Mit seinen zwei Metern ist der gebürtige Rostocker damals wie heute eine stattliche Erscheinung. Seit einem guten Jahr wohnt der 48-Jährige in Potsdam. „In Deutschland möchte ich nirgendwo anders mehr leben“, sagt er. Ruhe, Schönheit und die Nähe zur Großstadt Berlin schätzt er an seiner neuen Wahlheimat. Und die „schönste Joggingstrecke der Welt“, die ihn durchs Weltkulturerbe vorbei am Marmorpalais oder dem Belvedere auf dem Pfingstberg führt. Zum Arbeiten fährt Schenk nach Berlin. Dort hat seine Firma Christian Schenk Sports (CSS) im Atelierhaus in der Kurfürstenstraße die Büros.

Der Sport steht bei Christian Schenk immer noch im Mittelpunkt – auch wenn es ihm nicht mehr um Medaillen und Bestzeiten geht: Der Ex-Spitzensportler organisiert unter anderem Gesundheitsseminare und Motivationstrainings für Manager, veranstaltet Weiterbildungscamps für Jugendliche, berät Unternehmen wie die Deutsche Kreditbank (DKB) beim Sportsponsoring und engagiert sich als Botschafter für die SOS-Kinderdörfer. So rief er 2012 etwa eine Olympiade für SOS-Kinder ins Leben, zu der 150 Kinder aus sieben Ländern nach Italien kamen. „Sport hat nicht nur Unterhaltungswert“, ist Christian Schenk überzeugt: „Ziel muss es sein, den Sport wertvoller zu machen für die Gesellschaft.“

Seine Firma gründete er 1996, zuvor hatte er einen Neustart als ZDF-Sportexperte unternommen. Bei seiner Arbeit geht es Schenk heute einerseits darum, die Prinzipien des Hochleistungssports – Leistung, Fairplay und Miteinander – auf andere Gebiete zu übertragen. Zum Beispiel bei den Berufsorientierungsangeboten für Jugendliche und Studierende unter dem Motto „Erkenne Deine Stärken“, die er vor gut drei Jahren gründete.

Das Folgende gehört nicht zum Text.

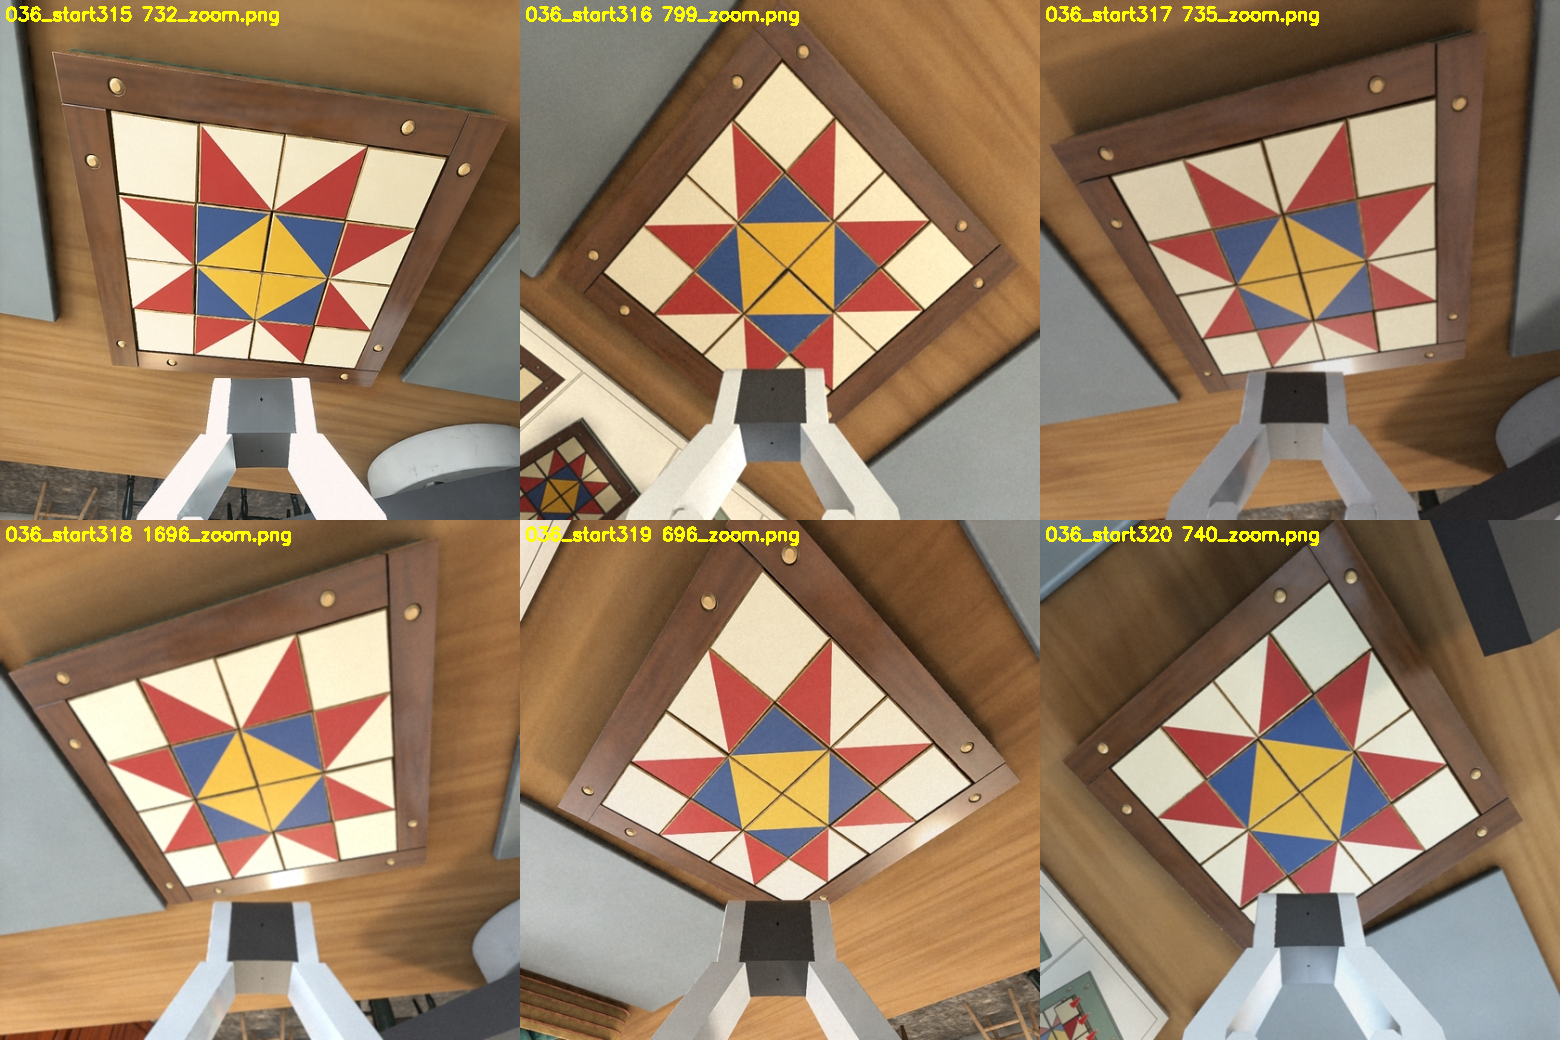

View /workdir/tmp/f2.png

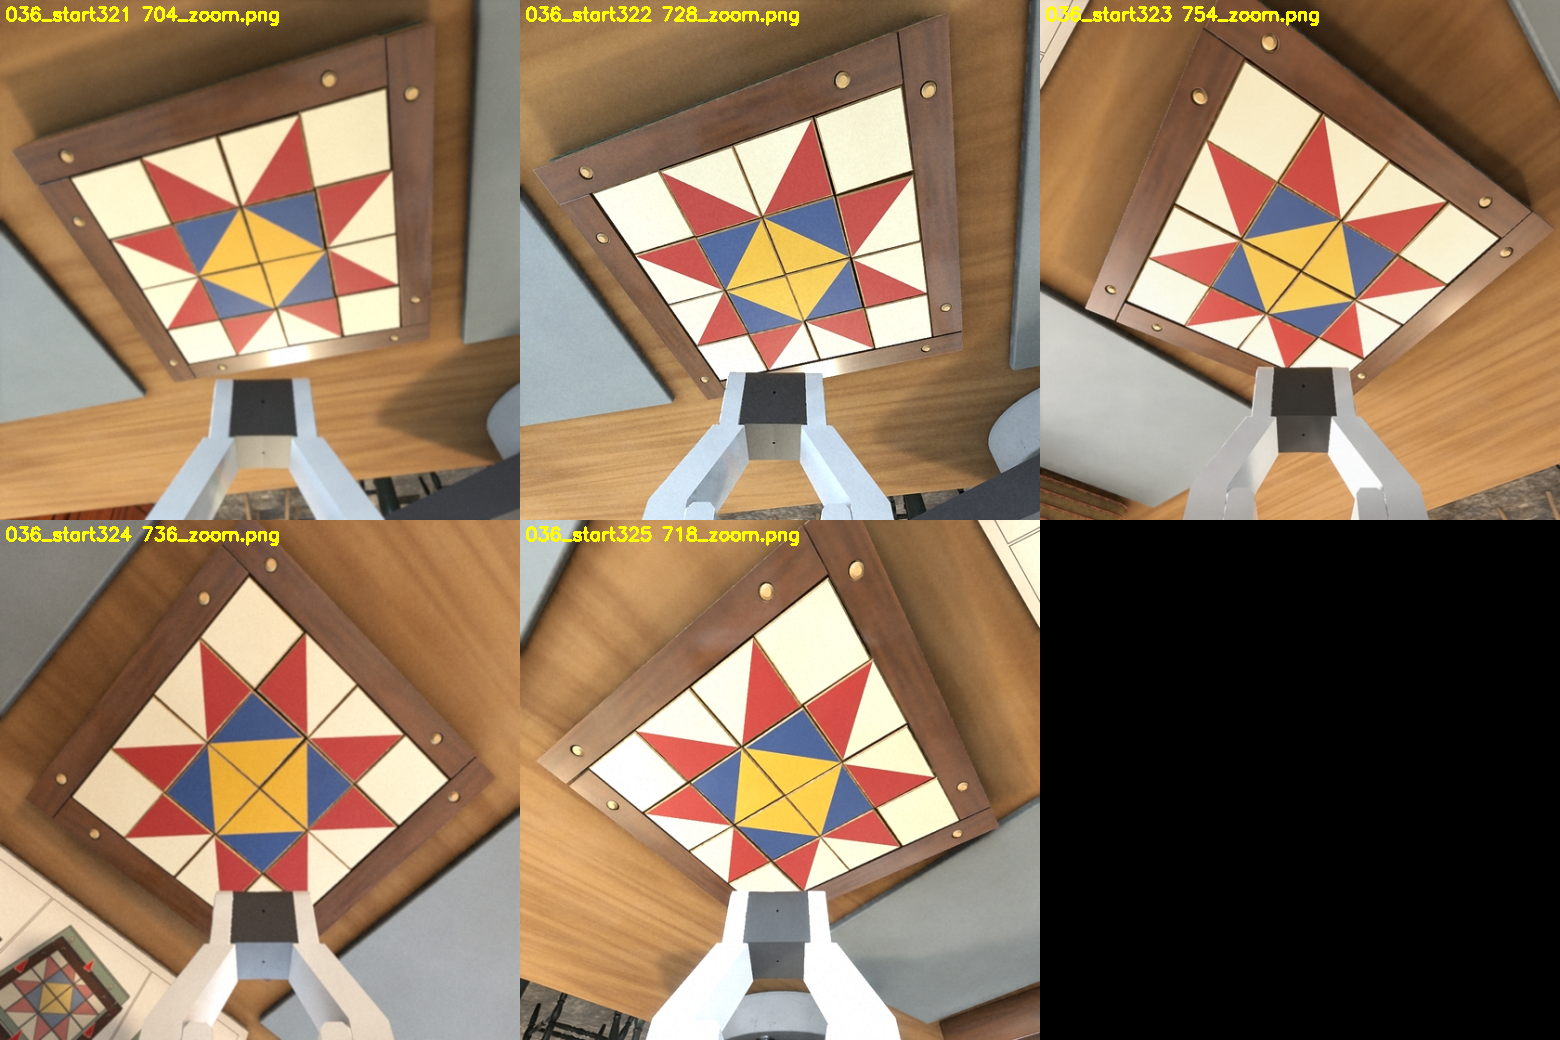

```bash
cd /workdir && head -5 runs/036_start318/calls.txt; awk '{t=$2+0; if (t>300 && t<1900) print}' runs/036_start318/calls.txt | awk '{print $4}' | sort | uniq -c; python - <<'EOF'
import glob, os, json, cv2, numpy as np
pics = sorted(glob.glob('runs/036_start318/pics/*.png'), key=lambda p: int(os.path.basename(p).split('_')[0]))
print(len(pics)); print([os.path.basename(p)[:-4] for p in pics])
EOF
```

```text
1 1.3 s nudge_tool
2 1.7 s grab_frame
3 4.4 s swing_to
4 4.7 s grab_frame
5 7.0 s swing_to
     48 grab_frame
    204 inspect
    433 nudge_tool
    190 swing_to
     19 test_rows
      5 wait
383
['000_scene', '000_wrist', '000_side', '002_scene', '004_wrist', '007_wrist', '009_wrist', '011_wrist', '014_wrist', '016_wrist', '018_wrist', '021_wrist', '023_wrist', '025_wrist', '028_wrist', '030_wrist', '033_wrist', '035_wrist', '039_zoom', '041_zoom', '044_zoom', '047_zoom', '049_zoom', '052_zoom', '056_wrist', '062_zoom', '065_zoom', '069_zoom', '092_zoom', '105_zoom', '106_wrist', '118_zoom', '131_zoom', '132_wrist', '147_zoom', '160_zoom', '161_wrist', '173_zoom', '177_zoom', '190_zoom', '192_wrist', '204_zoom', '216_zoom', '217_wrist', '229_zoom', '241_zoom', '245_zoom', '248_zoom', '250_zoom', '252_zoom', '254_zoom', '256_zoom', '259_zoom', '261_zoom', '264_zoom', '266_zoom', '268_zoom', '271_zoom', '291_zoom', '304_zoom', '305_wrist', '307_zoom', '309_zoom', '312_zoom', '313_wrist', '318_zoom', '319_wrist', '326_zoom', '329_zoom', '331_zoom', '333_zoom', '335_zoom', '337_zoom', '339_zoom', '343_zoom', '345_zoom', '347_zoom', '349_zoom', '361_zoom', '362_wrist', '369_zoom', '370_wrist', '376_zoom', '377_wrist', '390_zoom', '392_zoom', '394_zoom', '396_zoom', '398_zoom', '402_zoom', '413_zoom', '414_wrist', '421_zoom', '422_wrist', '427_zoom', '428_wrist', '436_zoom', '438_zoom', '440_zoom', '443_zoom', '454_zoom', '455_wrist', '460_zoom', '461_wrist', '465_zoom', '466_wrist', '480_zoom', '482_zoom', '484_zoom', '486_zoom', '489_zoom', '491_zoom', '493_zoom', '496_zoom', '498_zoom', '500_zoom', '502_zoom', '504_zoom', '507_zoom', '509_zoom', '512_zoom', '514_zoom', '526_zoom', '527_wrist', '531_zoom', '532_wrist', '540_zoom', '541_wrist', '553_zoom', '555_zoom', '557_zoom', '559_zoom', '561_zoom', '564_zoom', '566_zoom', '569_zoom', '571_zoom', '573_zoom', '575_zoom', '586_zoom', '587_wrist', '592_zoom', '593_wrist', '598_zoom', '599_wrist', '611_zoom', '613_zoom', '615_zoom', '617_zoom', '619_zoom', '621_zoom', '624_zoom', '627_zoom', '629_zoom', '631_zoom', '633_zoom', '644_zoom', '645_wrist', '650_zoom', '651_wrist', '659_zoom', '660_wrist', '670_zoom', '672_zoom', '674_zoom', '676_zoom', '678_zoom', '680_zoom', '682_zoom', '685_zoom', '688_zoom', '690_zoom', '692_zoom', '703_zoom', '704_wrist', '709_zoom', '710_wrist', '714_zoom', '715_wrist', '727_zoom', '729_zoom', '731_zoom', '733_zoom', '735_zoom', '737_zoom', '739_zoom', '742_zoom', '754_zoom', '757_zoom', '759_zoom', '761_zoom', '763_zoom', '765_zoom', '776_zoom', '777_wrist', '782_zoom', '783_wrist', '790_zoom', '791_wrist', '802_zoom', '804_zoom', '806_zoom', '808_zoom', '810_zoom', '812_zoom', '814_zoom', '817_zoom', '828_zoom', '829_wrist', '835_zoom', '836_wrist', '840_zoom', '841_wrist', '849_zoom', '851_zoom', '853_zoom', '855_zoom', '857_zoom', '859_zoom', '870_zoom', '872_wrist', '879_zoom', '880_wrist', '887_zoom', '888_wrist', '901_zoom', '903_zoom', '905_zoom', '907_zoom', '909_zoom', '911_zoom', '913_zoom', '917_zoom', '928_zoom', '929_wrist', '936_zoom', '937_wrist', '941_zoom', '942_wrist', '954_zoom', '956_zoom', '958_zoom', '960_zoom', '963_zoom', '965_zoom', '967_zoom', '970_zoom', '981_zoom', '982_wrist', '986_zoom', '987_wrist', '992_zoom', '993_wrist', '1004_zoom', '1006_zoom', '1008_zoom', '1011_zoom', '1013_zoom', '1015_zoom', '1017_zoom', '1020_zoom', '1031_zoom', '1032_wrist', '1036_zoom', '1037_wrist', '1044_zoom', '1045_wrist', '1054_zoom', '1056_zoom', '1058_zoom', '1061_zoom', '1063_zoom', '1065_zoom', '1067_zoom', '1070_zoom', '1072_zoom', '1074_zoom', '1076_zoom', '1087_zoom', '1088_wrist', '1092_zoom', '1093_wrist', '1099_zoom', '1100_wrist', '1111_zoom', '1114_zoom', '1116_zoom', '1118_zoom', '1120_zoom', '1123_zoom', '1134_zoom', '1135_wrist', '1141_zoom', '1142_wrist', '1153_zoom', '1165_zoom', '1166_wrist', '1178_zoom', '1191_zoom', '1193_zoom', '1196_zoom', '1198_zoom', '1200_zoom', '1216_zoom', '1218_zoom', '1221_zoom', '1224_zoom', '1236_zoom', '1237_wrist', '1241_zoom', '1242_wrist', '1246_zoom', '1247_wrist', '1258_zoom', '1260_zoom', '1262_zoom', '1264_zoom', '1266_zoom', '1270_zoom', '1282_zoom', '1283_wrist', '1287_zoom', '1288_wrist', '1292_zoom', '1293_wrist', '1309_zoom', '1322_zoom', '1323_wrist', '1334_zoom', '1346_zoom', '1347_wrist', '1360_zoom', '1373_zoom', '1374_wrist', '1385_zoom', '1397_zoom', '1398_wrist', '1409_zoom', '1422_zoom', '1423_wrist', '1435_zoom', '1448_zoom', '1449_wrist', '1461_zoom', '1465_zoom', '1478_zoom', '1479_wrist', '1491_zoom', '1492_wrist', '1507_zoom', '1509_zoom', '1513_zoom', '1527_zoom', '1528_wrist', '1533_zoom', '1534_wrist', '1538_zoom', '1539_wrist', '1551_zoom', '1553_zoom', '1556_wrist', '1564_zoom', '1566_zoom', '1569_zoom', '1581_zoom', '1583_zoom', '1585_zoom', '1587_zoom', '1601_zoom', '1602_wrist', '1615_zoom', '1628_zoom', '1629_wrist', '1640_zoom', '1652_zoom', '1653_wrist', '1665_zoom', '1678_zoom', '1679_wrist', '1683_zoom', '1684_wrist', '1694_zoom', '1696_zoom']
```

Andererseits zielt er auch auf die heutige Sportlerelite: 2005 initiierte Schenk gemeinsam mit der Deutschen Sporthilfe und der DKB das Sporthilfe Elite Forum. Dabei treffen mehrmals im Jahr Top-Athleten im Schloss Liebenberg im Landkreis Oberhavel, nördlich von Berlin, auf Gesprächspartner aus Wirtschaft, Kultur und Gesellschaft: TV-Moderator Günther Jauch war dort etwa schon Gast, die Schriftsteller Martin Walser und Christa Wolf, der Potsdamer Regisseur und Oscarpreisträger Volker Schlöndorff, der Astronaut Ulf Merbold oder Scorpions-Gittarist Rudolf Schenker. Im Austausch sollen sich die Spitzensportler ihrer Vorbildfunktion für andere bewusster werden, so die Idee. Und sich mit der möglichen Karriere nach der Karriere beschäftigen.

Ganz leicht haben es Spitzensportler dabei nicht, weiß Schenk aus eigener Erfahrung: „Man ist als Einzelsportler so ein Egoist, dass man nur in kleinen Gruppen arbeiten kann.“ Die Zusammenarbeit habe auch er erst wieder lernen müssen. Bis heute ist seine Firma ein Zwei-Mann- Unternehmen. Andererseits sind sportliche Werte wie die Leistungsorientierung und Fairplay etwas, das bleibt: „Das leben wir auch nach der Karriere“, sagt der zweifache Vater.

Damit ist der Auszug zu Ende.